The content of the challenged exhibits could be presented in a form that would be admissible at trial. Exhibit F is an arbitration brief that an attorney for A&K submitted in September 2012, Exhibit G is the non-binding arbitration award from that same arbitration, also from September 2012, Exhibit H is the sworn declaration of Rock Jung (an attorney employed by a law firm called Miles Bauer in 2012 and 2013), and Exhibit I consists of excerpts of trial testimony from David Alessi (the K in A&K) and Douglas Miles (the former managing partner of the Miles Bauer law firm). (ECF Nos. 70-6, 70-7, 70-8, 70-9.) All of these exhibits could either be introduced at trial through the testimony of the attorney who wrote the arbitration brief, or Jung, Alessi, or Miles. See, e.g., Fraser v. Goodale, 342 F.3d 1032, 1037 (9th Cir. 2003). If they forget about any of the documents' contents, these documents could be used to refresh their recollections. See id. Moreover, as U.S. Bank argues (ECF No. 82 at 7) SFR does not actually dispute the factual content of any of these exhibits (ECF No. 78 at 7). In addition, the Ninth Circuit has considered very similar (if not identical) evidence in affirming applications of the excused tender doctrine at the summary judgment phase of similar cases. See, e.g., Bank of Am., N.A. v. Lakeview Owners' Ass'n, Case No. 20-16626, 2021 WL 5359580, at *1 (9th Cir. Nov. 17, 2021) (“The district court properly relied on trial testimony in unrelated cases to reach its holding.”); Bank of Am., N.A. v. Alessi & Koenig, LLC, 840 Fed.Appx. 217, 218 (9th Cir. 2021) (crediting Rock Jung's “declaration that similarly described Alessi's practice of rejecting tender” in affirming application of excused tender doctrine). Thus, the Court will consider the content of these exhibits in ruling on the parties' competing motions.
The Court accordingly declines to resolve the request for judicial notice.

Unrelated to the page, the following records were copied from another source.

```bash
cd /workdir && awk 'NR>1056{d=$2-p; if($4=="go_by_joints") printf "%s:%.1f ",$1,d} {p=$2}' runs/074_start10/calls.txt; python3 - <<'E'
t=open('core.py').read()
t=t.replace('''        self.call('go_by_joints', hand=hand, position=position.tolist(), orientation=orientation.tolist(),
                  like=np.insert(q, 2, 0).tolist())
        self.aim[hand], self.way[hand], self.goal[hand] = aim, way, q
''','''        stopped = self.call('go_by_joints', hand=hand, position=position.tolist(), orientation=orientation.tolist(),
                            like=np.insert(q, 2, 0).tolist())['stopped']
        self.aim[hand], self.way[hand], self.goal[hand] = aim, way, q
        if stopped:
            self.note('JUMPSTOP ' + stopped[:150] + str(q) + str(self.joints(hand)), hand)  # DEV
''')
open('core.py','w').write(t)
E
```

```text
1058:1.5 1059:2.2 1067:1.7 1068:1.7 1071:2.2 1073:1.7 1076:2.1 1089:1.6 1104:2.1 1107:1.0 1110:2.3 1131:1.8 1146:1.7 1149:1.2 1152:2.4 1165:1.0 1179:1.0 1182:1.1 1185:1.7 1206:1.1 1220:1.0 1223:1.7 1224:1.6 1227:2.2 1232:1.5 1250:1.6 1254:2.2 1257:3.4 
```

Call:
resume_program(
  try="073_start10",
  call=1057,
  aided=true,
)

B. Statute of Limitations and Laches
SFR argues both in its motion and in response to U.S. Bank's motion that U.S. Bank is time-barred from raising the excused tender doctrine. (ECF Nos. 69 at 4-5, 6, 77 at 2-6.) SFR's argument is further separable into two threads, alternatively arguing that U.S. Bank may not raise the excused tender doctrine because the applicable statute of limitations has run, or under the doctrine of laches.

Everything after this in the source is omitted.